Republican leaders wooed by Trump advisors

  • 22/04/2016
Donald Trump (Reuters)
Donald Trump (Reuters)

Top advisers to Donald Trump have assured Republican Party leaders that the New York billionaire would adopt a more presidential demeanour soon, to temper the image projected during his campaign so far.

Trump's representatives, including newly recruited senior advisers Paul Manafort and Rick Wiley, on Thursday met privately with leaders of the Republican National Committee at an oceanside resort hotel where the party is holding a three-day meeting.

"The part that he's been playing is now evolving into the part that you've been expecting. The negatives will come down, the image is going to change," Manafort assured the party leaders, according to an audiotape of the session heard by Reuters.

Trump has been "projecting an image" to energise voters, Manafort said, adding that he will soon concentrate on "crooked Hillary", the nickname that Trump has given to Democratic favourite Hillary Clinton.

"You'll see a different guy," said Manafort.

But in Harrisburg, Pennsylvania, Trump suggested he was not ready to change from the style that has brought him close to the Republican presidential nomination.

"I just don't know if I want to do it yet," he said.

In recent weeks, Trump has railed against the party for developing what he said was a "rigged" system in which Cruz was able to amass delegates in Colorado without Republicans actually voting.

Chatting over shrimp, crab legs and an open bar, Trump's advisers expressed confidence that their candidate would win the Republican presidential nomination without the party having to resort to a contested convention in Cleveland in July, according to three attendees.

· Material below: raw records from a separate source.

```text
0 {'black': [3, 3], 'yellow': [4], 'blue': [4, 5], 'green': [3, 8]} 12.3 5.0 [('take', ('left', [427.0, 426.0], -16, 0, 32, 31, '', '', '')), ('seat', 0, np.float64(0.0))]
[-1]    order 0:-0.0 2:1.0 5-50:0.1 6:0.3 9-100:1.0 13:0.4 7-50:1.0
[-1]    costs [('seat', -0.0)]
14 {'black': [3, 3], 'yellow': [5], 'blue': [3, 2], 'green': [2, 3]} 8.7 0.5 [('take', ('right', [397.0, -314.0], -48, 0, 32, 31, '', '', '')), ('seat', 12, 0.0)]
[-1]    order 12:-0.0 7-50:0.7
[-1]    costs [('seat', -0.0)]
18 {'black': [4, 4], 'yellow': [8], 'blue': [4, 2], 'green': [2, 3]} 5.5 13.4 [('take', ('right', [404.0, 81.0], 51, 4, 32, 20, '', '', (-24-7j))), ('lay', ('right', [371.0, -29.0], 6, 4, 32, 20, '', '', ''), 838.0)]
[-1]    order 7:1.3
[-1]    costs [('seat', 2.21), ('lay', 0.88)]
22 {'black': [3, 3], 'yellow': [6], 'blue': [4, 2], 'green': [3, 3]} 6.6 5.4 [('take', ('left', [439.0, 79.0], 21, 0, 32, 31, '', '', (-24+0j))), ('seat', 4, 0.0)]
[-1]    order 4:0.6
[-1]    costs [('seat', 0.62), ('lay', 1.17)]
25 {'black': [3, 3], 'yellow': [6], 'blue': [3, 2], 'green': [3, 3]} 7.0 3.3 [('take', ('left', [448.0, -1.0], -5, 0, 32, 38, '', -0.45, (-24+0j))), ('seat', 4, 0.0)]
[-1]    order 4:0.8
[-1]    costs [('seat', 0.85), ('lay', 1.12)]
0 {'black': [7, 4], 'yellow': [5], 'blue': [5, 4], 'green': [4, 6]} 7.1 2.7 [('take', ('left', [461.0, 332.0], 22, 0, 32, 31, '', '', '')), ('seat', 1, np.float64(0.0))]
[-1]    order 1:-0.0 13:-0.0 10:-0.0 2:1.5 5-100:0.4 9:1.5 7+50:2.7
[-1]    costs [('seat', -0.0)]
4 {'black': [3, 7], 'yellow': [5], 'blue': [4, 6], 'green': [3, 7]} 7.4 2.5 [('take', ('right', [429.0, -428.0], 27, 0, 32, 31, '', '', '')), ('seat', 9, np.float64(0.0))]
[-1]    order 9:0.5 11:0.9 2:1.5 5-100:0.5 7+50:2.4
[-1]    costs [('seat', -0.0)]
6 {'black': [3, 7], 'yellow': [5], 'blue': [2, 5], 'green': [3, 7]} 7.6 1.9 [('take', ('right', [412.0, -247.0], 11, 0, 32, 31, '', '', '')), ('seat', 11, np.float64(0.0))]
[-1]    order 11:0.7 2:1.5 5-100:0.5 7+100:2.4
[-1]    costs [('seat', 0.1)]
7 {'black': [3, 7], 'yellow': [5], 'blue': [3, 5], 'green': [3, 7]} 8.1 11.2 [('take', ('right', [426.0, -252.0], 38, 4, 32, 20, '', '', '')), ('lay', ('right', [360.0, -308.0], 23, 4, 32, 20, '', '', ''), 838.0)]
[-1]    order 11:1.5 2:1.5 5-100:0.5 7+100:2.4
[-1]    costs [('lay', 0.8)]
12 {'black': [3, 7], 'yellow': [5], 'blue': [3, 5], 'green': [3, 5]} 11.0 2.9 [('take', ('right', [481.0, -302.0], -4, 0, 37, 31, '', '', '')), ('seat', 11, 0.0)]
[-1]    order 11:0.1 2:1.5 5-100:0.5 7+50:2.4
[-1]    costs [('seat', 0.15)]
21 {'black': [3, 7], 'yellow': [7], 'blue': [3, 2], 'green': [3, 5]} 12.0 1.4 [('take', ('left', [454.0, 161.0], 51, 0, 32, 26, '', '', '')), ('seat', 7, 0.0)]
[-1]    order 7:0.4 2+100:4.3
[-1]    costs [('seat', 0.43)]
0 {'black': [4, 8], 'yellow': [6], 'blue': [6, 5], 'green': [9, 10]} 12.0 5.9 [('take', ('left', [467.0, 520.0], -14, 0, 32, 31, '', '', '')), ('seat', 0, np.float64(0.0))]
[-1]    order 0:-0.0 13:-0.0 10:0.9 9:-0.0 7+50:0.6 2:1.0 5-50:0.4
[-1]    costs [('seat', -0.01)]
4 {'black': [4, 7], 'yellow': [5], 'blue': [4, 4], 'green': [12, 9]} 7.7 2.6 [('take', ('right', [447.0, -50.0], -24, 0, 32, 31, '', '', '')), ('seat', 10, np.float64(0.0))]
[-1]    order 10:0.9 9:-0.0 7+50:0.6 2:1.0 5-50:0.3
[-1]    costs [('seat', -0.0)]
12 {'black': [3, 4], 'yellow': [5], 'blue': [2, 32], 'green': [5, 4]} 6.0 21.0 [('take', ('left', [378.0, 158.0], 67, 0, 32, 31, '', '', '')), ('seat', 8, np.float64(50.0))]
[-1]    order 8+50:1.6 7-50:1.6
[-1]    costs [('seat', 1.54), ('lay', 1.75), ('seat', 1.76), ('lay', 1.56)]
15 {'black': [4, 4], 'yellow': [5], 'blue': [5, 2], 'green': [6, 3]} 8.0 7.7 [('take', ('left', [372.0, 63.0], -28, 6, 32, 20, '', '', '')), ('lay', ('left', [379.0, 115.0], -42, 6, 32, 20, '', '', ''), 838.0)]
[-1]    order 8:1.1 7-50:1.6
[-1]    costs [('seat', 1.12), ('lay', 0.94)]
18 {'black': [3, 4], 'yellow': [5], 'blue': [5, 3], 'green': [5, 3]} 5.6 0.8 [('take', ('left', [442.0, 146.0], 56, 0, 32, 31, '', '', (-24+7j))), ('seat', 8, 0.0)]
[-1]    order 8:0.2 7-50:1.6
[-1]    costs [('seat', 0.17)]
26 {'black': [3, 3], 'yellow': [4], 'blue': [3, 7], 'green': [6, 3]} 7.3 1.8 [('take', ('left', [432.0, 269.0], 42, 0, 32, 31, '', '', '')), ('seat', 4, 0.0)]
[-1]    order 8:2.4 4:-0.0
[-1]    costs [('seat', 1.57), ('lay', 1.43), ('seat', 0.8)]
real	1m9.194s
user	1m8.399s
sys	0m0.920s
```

Trump, 69, needs 1237 delegates to win the nomination outright for the November 8 election. Rivals Ted Cruz, 45, and John Kasich, 63, are trying to stop him from getting a majority of delegates, so they can force a contested convention in which one of them could emerge as the nominee.

Cruz told a conservative talk radio host, Mark Levin, that Manafort's comments show that Trump's campaign style "is just an act".

Party leaders told reporters after the session that Trump's envoys said the mogul, as the Republican nominee, would be able to expand the party's electoral map to include several states Republicans have not won in a general election in a generation.

One attendee, South Carolina Republican Party chairman Matt Moore, said the Trump team told the group it expected Trump to adopt a "more presidential demeanour" over the next few weeks.

Moore said he was taking a wait-and-see attitude on whether Trump would change. "The proof is in the pudding," he said.

Manafort told reporters after the meeting that "we talked about how we're going to expand the map".

As for how to change the negative image some voters had of Trump, Manafort said: "We just have to present him in a way that shows all sides of Donald Trump."

Former presidential candidate Ben Carson, the retired neurosurgeon who has endorsed Trump, also addressed the group.

Talking to reporters as he walked into the meeting, Carson said his message was that Republicans should "stop fighting among ourselves" and unite behind Trump.

"I don't think anyone can win if the Republican Party and the conservatives don't consolidate," he said.

Trump, who has alarmed some establishment Republicans with his comments on immigration, Muslims and trade, has begun to moderate his message in recent days.